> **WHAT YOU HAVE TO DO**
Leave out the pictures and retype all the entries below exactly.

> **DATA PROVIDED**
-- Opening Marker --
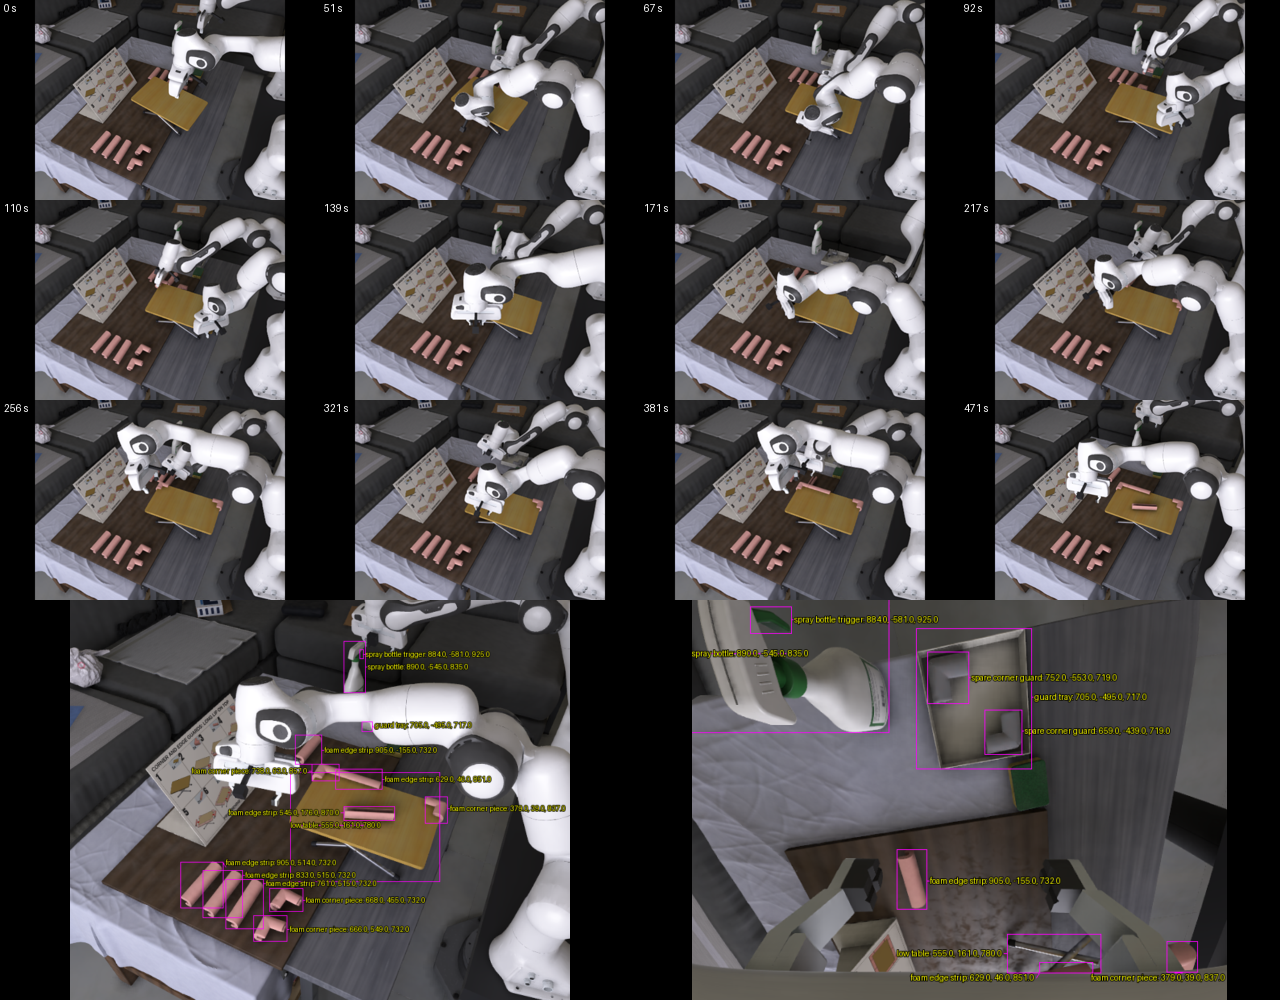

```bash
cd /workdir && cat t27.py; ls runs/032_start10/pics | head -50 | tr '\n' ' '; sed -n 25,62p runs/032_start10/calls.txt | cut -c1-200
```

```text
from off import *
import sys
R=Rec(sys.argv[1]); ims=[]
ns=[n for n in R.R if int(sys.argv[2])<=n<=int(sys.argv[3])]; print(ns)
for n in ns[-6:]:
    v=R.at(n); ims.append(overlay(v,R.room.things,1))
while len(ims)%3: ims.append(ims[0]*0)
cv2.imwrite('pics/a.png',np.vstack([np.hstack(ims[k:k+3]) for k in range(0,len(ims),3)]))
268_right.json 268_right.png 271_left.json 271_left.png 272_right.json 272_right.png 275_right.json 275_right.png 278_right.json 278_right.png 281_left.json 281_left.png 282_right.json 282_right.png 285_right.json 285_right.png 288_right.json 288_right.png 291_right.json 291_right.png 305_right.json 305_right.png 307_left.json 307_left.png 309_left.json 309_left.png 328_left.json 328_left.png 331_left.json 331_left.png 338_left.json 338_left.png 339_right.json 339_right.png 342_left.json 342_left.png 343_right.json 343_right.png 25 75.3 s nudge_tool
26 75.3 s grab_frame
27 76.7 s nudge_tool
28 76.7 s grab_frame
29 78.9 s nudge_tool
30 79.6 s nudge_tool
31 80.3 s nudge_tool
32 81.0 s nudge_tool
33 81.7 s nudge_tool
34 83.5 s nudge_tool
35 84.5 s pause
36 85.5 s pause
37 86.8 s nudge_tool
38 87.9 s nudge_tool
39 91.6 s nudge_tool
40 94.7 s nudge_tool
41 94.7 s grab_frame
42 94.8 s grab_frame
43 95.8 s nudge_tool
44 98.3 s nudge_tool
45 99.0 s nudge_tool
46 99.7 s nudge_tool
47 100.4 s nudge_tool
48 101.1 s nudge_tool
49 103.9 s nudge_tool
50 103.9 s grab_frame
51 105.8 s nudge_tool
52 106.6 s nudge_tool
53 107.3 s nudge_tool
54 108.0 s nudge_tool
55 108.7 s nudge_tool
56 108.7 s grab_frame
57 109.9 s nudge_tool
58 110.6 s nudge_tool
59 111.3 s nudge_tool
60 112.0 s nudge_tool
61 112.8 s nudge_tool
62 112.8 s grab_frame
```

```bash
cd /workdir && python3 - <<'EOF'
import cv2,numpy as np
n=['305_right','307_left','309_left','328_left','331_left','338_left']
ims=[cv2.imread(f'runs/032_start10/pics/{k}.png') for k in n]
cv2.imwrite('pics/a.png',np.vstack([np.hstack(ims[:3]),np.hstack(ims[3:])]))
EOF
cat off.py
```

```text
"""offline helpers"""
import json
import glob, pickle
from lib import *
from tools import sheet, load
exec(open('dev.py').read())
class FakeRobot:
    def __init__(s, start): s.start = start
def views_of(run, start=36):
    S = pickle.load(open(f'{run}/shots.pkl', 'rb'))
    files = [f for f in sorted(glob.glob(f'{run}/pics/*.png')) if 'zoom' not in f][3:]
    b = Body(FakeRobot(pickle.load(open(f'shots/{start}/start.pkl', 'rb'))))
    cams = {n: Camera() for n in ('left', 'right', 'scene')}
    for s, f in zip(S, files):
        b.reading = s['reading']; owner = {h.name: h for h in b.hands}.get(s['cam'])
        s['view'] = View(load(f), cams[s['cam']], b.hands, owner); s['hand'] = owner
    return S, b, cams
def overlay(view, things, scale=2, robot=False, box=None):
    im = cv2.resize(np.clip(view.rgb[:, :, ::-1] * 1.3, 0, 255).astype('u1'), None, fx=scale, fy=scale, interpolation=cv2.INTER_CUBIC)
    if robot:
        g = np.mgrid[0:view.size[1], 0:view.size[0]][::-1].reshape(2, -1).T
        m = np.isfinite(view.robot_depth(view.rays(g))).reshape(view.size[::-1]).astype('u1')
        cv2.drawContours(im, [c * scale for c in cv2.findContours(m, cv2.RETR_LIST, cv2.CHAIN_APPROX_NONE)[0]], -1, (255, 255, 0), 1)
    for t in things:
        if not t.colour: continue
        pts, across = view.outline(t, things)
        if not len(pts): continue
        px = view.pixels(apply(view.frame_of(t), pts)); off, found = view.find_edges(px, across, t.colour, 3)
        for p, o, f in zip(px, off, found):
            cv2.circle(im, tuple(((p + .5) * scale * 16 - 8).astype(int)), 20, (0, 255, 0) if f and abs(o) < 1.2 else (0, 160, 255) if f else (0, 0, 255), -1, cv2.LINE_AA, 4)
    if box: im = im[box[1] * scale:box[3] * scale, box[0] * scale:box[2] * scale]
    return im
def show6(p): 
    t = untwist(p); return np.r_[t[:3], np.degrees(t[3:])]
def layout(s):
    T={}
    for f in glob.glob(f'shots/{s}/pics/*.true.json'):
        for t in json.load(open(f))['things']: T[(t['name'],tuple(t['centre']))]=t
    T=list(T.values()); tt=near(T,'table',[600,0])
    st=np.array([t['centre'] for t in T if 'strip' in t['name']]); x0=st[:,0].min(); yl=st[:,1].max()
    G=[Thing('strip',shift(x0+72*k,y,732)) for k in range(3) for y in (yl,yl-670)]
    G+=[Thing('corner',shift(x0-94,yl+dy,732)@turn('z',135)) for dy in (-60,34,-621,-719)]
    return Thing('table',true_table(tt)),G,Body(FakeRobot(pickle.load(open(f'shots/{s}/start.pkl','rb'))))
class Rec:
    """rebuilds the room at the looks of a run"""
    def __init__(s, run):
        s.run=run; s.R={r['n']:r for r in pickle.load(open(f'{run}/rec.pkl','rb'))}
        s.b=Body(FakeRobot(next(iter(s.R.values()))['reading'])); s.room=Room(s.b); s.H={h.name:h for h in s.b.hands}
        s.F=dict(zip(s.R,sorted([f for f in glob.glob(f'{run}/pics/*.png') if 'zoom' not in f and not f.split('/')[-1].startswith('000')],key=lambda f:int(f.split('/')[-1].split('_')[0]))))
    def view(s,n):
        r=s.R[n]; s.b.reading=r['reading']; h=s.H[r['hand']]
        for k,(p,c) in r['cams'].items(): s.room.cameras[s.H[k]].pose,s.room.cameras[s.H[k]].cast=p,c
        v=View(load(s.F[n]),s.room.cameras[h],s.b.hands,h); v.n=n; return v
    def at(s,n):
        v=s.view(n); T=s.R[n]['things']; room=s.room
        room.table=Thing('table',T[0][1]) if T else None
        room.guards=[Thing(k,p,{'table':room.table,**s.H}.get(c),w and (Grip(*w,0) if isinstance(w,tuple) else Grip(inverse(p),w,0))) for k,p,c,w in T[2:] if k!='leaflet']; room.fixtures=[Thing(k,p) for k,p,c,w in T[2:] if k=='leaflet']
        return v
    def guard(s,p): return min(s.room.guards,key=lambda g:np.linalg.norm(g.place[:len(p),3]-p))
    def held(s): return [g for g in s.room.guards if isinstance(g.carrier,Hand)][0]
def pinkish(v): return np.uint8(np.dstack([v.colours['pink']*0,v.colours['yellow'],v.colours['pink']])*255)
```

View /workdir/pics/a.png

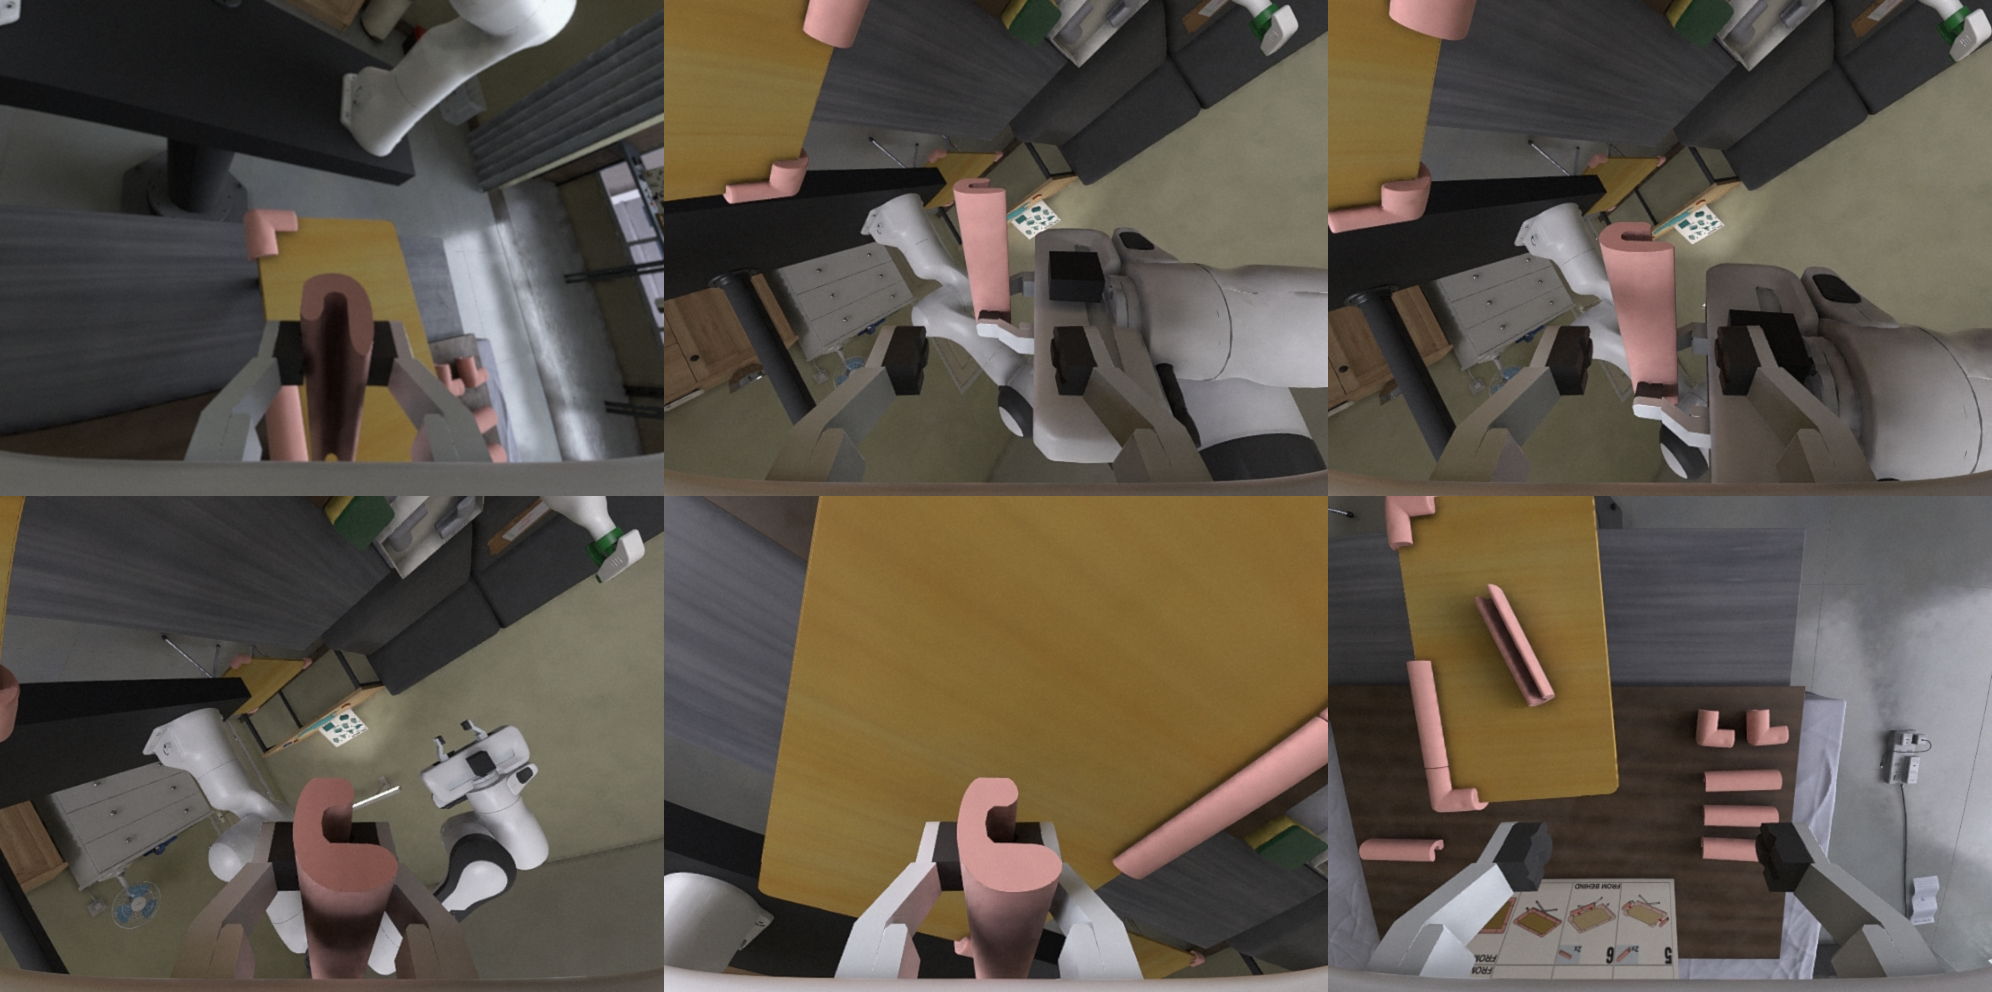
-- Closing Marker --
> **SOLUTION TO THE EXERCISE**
```bash
cd /workdir && cat t27.py; ls runs/032_start10/pics | head -50 | tr '\n' ' '; sed -n 25,62p runs/032_start10/calls.txt | cut -c1-200
```

```text
from off import *
import sys
R=Rec(sys.argv[1]); ims=[]
ns=[n for n in R.R if int(sys.argv[2])<=n<=int(sys.argv[3])]; print(ns)
for n in ns[-6:]:
    v=R.at(n); ims.append(overlay(v,R.room.things,1))
while len(ims)%3: ims.append(ims[0]*0)
cv2.imwrite('pics/a.png',np.vstack([np.hstack(ims[k:k+3]) for k in range(0,len(ims),3)]))
268_right.json 268_right.png 271_left.json 271_left.png 272_right.json 272_right.png 275_right.json 275_right.png 278_right.json 278_right.png 281_left.json 281_left.png 282_right.json 282_right.png 285_right.json 285_right.png 288_right.json 288_right.png 291_right.json 291_right.png 305_right.json 305_right.png 307_left.json 307_left.png 309_left.json 309_left.png 328_left.json 328_left.png 331_left.json 331_left.png 338_left.json 338_left.png 339_right.json 339_right.png 342_left.json 342_left.png 343_right.json 343_right.png 25 75.3 s nudge_tool
26 75.3 s grab_frame
27 76.7 s nudge_tool
28 76.7 s grab_frame
29 78.9 s nudge_tool
30 79.6 s nudge_tool
31 80.3 s nudge_tool
32 81.0 s nudge_tool
33 81.7 s nudge_tool
34 83.5 s nudge_tool
35 84.5 s pause
36 85.5 s pause
37 86.8 s nudge_tool
38 87.9 s nudge_tool
39 91.6 s nudge_tool
40 94.7 s nudge_tool
41 94.7 s grab_frame
42 94.8 s grab_frame
43 95.8 s nudge_tool
44 98.3 s nudge_tool
45 99.0 s nudge_tool
46 99.7 s nudge_tool
47 100.4 s nudge_tool
48 101.1 s nudge_tool
49 103.9 s nudge_tool
50 103.9 s grab_frame
51 105.8 s nudge_tool
52 106.6 s nudge_tool
53 107.3 s nudge_tool
54 108.0 s nudge_tool
55 108.7 s nudge_tool
56 108.7 s grab_frame
57 109.9 s nudge_tool
58 110.6 s nudge_tool
59 111.3 s nudge_tool
60 112.0 s nudge_tool
61 112.8 s nudge_tool
62 112.8 s grab_frame
```

```bash
cd /workdir && python3 - <<'EOF'
import cv2,numpy as np
n=['305_right','307_left','309_left','328_left','331_left','338_left']
ims=[cv2.imread(f'runs/032_start10/pics/{k}.png') for k in n]
cv2.imwrite('pics/a.png',np.vstack([np.hstack(ims[:3]),np.hstack(ims[3:])]))
EOF
cat off.py
```

```text
"""offline helpers"""
import json
import glob, pickle
from lib import *
from tools import sheet, load
exec(open('dev.py').read())
class FakeRobot:
    def __init__(s, start): s.start = start
def views_of(run, start=36):
    S = pickle.load(open(f'{run}/shots.pkl', 'rb'))
    files = [f for f in sorted(glob.glob(f'{run}/pics/*.png')) if 'zoom' not in f][3:]
    b = Body(FakeRobot(pickle.load(open(f'shots/{start}/start.pkl', 'rb'))))
    cams = {n: Camera() for n in ('left', 'right', 'scene')}
    for s, f in zip(S, files):
        b.reading = s['reading']; owner = {h.name: h for h in b.hands}.get(s['cam'])
        s['view'] = View(load(f), cams[s['cam']], b.hands, owner); s['hand'] = owner
    return S, b, cams
def overlay(view, things, scale=2, robot=False, box=None):
    im = cv2.resize(np.clip(view.rgb[:, :, ::-1] * 1.3, 0, 255).astype('u1'), None, fx=scale, fy=scale, interpolation=cv2.INTER_CUBIC)
    if robot:
        g = np.mgrid[0:view.size[1], 0:view.size[0]][::-1].reshape(2, -1).T
        m = np.isfinite(view.robot_depth(view.rays(g))).reshape(view.size[::-1]).astype('u1')
        cv2.drawContours(im, [c * scale for c in cv2.findContours(m, cv2.RETR_LIST, cv2.CHAIN_APPROX_NONE)[0]], -1, (255, 255, 0), 1)
    for t in things:
        if not t.colour: continue
        pts, across = view.outline(t, things)
        if not len(pts): continue
        px = view.pixels(apply(view.frame_of(t), pts)); off, found = view.find_edges(px, across, t.colour, 3)
        for p, o, f in zip(px, off, found):
            cv2.circle(im, tuple(((p + .5) * scale * 16 - 8).astype(int)), 20, (0, 255, 0) if f and abs(o) < 1.2 else (0, 160, 255) if f else (0, 0, 255), -1, cv2.LINE_AA, 4)
    if box: im = im[box[1] * scale:box[3] * scale, box[0] * scale:box[2] * scale]
    return im
def show6(p): 
    t = untwist(p); return np.r_[t[:3], np.degrees(t[3:])]
def layout(s):
    T={}
    for f in glob.glob(f'shots/{s}/pics/*.true.json'):
        for t in json.load(open(f))['things']: T[(t['name'],tuple(t['centre']))]=t
    T=list(T.values()); tt=near(T,'table',[600,0])
    st=np.array([t['centre'] for t in T if 'strip' in t['name']]); x0=st[:,0].min(); yl=st[:,1].max()
    G=[Thing('strip',shift(x0+72*k,y,732)) for k in range(3) for y in (yl,yl-670)]
    G+=[Thing('corner',shift(x0-94,yl+dy,732)@turn('z',135)) for dy in (-60,34,-621,-719)]
    return Thing('table',true_table(tt)),G,Body(FakeRobot(pickle.load(open(f'shots/{s}/start.pkl','rb'))))
class Rec:
    """rebuilds the room at the looks of a run"""
    def __init__(s, run):
        s.run=run; s.R={r['n']:r for r in pickle.load(open(f'{run}/rec.pkl','rb'))}
        s.b=Body(FakeRobot(next(iter(s.R.values()))['reading'])); s.room=Room(s.b); s.H={h.name:h for h in s.b.hands}
        s.F=dict(zip(s.R,sorted([f for f in glob.glob(f'{run}/pics/*.png') if 'zoom' not in f and not f.split('/')[-1].startswith('000')],key=lambda f:int(f.split('/')[-1].split('_')[0]))))
    def view(s,n):
        r=s.R[n]; s.b.reading=r['reading']; h=s.H[r['hand']]
        for k,(p,c) in r['cams'].items(): s.room.cameras[s.H[k]].pose,s.room.cameras[s.H[k]].cast=p,c
        v=View(load(s.F[n]),s.room.cameras[h],s.b.hands,h); v.n=n; return v
    def at(s,n):
        v=s.view(n); T=s.R[n]['things']; room=s.room
        room.table=Thing('table',T[0][1]) if T else None
        room.guards=[Thing(k,p,{'table':room.table,**s.H}.get(c),w and (Grip(*w,0) if isinstance(w,tuple) else Grip(inverse(p),w,0))) for k,p,c,w in T[2:] if k!='leaflet']; room.fixtures=[Thing(k,p) for k,p,c,w in T[2:] if k=='leaflet']
        return v
    def guard(s,p): return min(s.room.guards,key=lambda g:np.linalg.norm(g.place[:len(p),3]-p))
    def held(s): return [g for g in s.room.guards if isinstance(g.carrier,Hand)][0]
def pinkish(v): return np.uint8(np.dstack([v.colours['pink']*0,v.colours['yellow'],v.colours['pink']])*255)
```

View /workdir/pics/a.png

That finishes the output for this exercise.